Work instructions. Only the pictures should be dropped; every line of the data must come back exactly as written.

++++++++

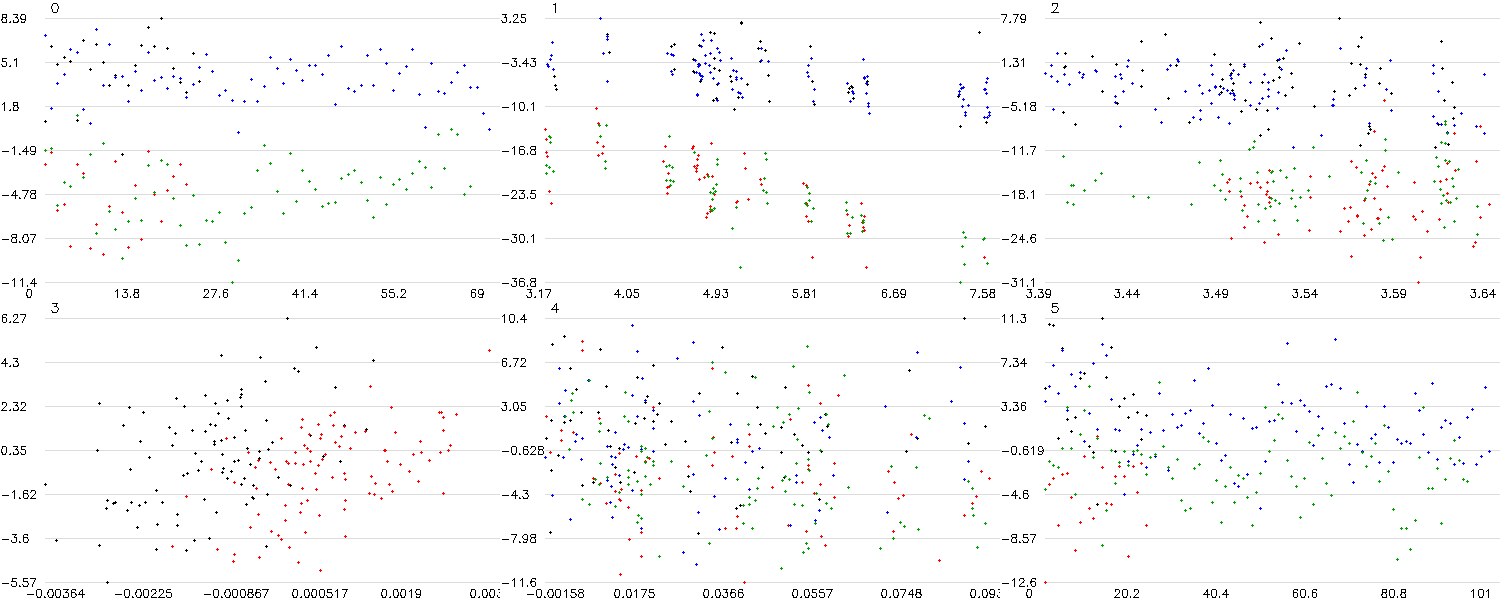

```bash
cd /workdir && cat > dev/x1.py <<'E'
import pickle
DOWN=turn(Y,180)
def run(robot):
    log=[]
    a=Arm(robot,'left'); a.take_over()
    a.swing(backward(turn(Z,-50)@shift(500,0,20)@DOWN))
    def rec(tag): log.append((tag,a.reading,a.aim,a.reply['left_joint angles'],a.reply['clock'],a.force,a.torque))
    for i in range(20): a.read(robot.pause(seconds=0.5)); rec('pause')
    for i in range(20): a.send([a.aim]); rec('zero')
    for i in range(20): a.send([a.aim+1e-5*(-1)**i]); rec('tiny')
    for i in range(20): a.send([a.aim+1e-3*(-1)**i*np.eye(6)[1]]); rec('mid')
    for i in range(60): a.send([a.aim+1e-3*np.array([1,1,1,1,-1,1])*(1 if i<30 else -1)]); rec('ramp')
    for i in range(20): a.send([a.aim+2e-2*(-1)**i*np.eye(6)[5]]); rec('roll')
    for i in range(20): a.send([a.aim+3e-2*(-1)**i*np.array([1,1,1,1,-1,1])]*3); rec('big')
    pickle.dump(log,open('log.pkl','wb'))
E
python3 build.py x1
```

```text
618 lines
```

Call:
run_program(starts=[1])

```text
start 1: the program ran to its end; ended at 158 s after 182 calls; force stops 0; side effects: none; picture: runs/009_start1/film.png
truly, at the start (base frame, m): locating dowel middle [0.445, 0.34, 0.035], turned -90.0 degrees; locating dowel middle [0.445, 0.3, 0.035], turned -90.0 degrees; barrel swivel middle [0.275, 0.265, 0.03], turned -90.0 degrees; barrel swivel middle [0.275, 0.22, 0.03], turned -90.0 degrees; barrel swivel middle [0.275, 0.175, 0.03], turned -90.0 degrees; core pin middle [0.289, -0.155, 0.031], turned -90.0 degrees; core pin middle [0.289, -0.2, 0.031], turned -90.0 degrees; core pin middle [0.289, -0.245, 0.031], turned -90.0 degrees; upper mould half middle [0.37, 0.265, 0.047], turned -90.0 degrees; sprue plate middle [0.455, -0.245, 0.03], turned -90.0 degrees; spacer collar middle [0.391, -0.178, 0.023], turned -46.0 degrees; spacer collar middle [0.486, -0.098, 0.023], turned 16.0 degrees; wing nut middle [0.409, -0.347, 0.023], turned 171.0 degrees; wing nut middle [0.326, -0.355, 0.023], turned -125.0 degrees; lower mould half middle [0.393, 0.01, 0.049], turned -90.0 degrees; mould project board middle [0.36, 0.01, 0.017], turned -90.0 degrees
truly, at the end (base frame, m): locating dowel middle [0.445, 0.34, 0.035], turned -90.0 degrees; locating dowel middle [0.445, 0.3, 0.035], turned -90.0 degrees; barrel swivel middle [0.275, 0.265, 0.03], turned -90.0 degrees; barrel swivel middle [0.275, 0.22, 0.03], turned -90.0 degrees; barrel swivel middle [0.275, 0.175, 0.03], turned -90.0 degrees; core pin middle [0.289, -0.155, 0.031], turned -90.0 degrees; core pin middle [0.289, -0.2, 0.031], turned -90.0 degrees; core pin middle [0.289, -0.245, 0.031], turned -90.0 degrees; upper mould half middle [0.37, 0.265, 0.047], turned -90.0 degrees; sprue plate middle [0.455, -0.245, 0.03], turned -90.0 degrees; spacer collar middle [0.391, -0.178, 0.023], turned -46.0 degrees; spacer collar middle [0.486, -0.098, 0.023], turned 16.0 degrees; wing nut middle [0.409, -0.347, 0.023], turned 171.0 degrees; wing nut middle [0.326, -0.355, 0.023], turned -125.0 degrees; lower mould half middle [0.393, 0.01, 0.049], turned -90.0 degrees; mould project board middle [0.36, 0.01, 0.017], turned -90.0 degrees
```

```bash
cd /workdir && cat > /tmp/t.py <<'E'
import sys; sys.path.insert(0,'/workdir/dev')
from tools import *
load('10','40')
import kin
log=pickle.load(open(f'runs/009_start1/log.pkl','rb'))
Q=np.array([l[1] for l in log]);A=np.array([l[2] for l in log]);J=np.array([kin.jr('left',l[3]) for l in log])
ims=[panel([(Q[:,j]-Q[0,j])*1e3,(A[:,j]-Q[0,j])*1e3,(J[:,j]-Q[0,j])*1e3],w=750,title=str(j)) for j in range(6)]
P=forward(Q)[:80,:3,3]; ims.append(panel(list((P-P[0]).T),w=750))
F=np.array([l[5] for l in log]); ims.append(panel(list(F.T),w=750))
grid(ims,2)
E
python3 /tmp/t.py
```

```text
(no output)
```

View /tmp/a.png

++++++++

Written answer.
```bash
cd /workdir && cat > dev/x1.py <<'E'
import pickle
DOWN=turn(Y,180)
def run(robot):
    log=[]
    a=Arm(robot,'left'); a.take_over()
    a.swing(backward(turn(Z,-50)@shift(500,0,20)@DOWN))
    def rec(tag): log.append((tag,a.reading,a.aim,a.reply['left_joint angles'],a.reply['clock'],a.force,a.torque))
    for i in range(20): a.read(robot.pause(seconds=0.5)); rec('pause')
    for i in range(20): a.send([a.aim]); rec('zero')
    for i in range(20): a.send([a.aim+1e-5*(-1)**i]); rec('tiny')
    for i in range(20): a.send([a.aim+1e-3*(-1)**i*np.eye(6)[1]]); rec('mid')
    for i in range(60): a.send([a.aim+1e-3*np.array([1,1,1,1,-1,1])*(1 if i<30 else -1)]); rec('ramp')
    for i in range(20): a.send([a.aim+2e-2*(-1)**i*np.eye(6)[5]]); rec('roll')
    for i in range(20): a.send([a.aim+3e-2*(-1)**i*np.array([1,1,1,1,-1,1])]*3); rec('big')
    pickle.dump(log,open('log.pkl','wb'))
E
python3 build.py x1
```

```text
618 lines
```

Call:
run_program(starts=[1])

```text
start 1: the program ran to its end; ended at 158 s after 182 calls; force stops 0; side effects: none; picture: runs/009_start1/film.png
truly, at the start (base frame, m): locating dowel middle [0.445, 0.34, 0.035], turned -90.0 degrees; locating dowel middle [0.445, 0.3, 0.035], turned -90.0 degrees; barrel swivel middle [0.275, 0.265, 0.03], turned -90.0 degrees; barrel swivel middle [0.275, 0.22, 0.03], turned -90.0 degrees; barrel swivel middle [0.275, 0.175, 0.03], turned -90.0 degrees; core pin middle [0.289, -0.155, 0.031], turned -90.0 degrees; core pin middle [0.289, -0.2, 0.031], turned -90.0 degrees; core pin middle [0.289, -0.245, 0.031], turned -90.0 degrees; upper mould half middle [0.37, 0.265, 0.047], turned -90.0 degrees; sprue plate middle [0.455, -0.245, 0.03], turned -90.0 degrees; spacer collar middle [0.391, -0.178, 0.023], turned -46.0 degrees; spacer collar middle [0.486, -0.098, 0.023], turned 16.0 degrees; wing nut middle [0.409, -0.347, 0.023], turned 171.0 degrees; wing nut middle [0.326, -0.355, 0.023], turned -125.0 degrees; lower mould half middle [0.393, 0.01, 0.049], turned -90.0 degrees; mould project board middle [0.36, 0.01, 0.017], turned -90.0 degrees
truly, at the end (base frame, m): locating dowel middle [0.445, 0.34, 0.035], turned -90.0 degrees; locating dowel middle [0.445, 0.3, 0.035], turned -90.0 degrees; barrel swivel middle [0.275, 0.265, 0.03], turned -90.0 degrees; barrel swivel middle [0.275, 0.22, 0.03], turned -90.0 degrees; barrel swivel middle [0.275, 0.175, 0.03], turned -90.0 degrees; core pin middle [0.289, -0.155, 0.031], turned -90.0 degrees; core pin middle [0.289, -0.2, 0.031], turned -90.0 degrees; core pin middle [0.289, -0.245, 0.031], turned -90.0 degrees; upper mould half middle [0.37, 0.265, 0.047], turned -90.0 degrees; sprue plate middle [0.455, -0.245, 0.03], turned -90.0 degrees; spacer collar middle [0.391, -0.178, 0.023], turned -46.0 degrees; spacer collar middle [0.486, -0.098, 0.023], turned 16.0 degrees; wing nut middle [0.409, -0.347, 0.023], turned 171.0 degrees; wing nut middle [0.326, -0.355, 0.023], turned -125.0 degrees; lower mould half middle [0.393, 0.01, 0.049], turned -90.0 degrees; mould project board middle [0.36, 0.01, 0.017], turned -90.0 degrees
```

```bash
cd /workdir && cat > /tmp/t.py <<'E'
import sys; sys.path.insert(0,'/workdir/dev')
from tools import *
load('10','40')
import kin
log=pickle.load(open(f'runs/009_start1/log.pkl','rb'))
Q=np.array([l[1] for l in log]);A=np.array([l[2] for l in log]);J=np.array([kin.jr('left',l[3]) for l in log])
ims=[panel([(Q[:,j]-Q[0,j])*1e3,(A[:,j]-Q[0,j])*1e3,(J[:,j]-Q[0,j])*1e3],w=750,title=str(j)) for j in range(6)]
P=forward(Q)[:80,:3,3]; ims.append(panel(list((P-P[0]).T),w=750))
F=np.array([l[5] for l in log]); ims.append(panel(list(F.T),w=750))
grid(ims,2)
E
python3 /tmp/t.py
```

```text
(no output)
```

View /tmp/a.png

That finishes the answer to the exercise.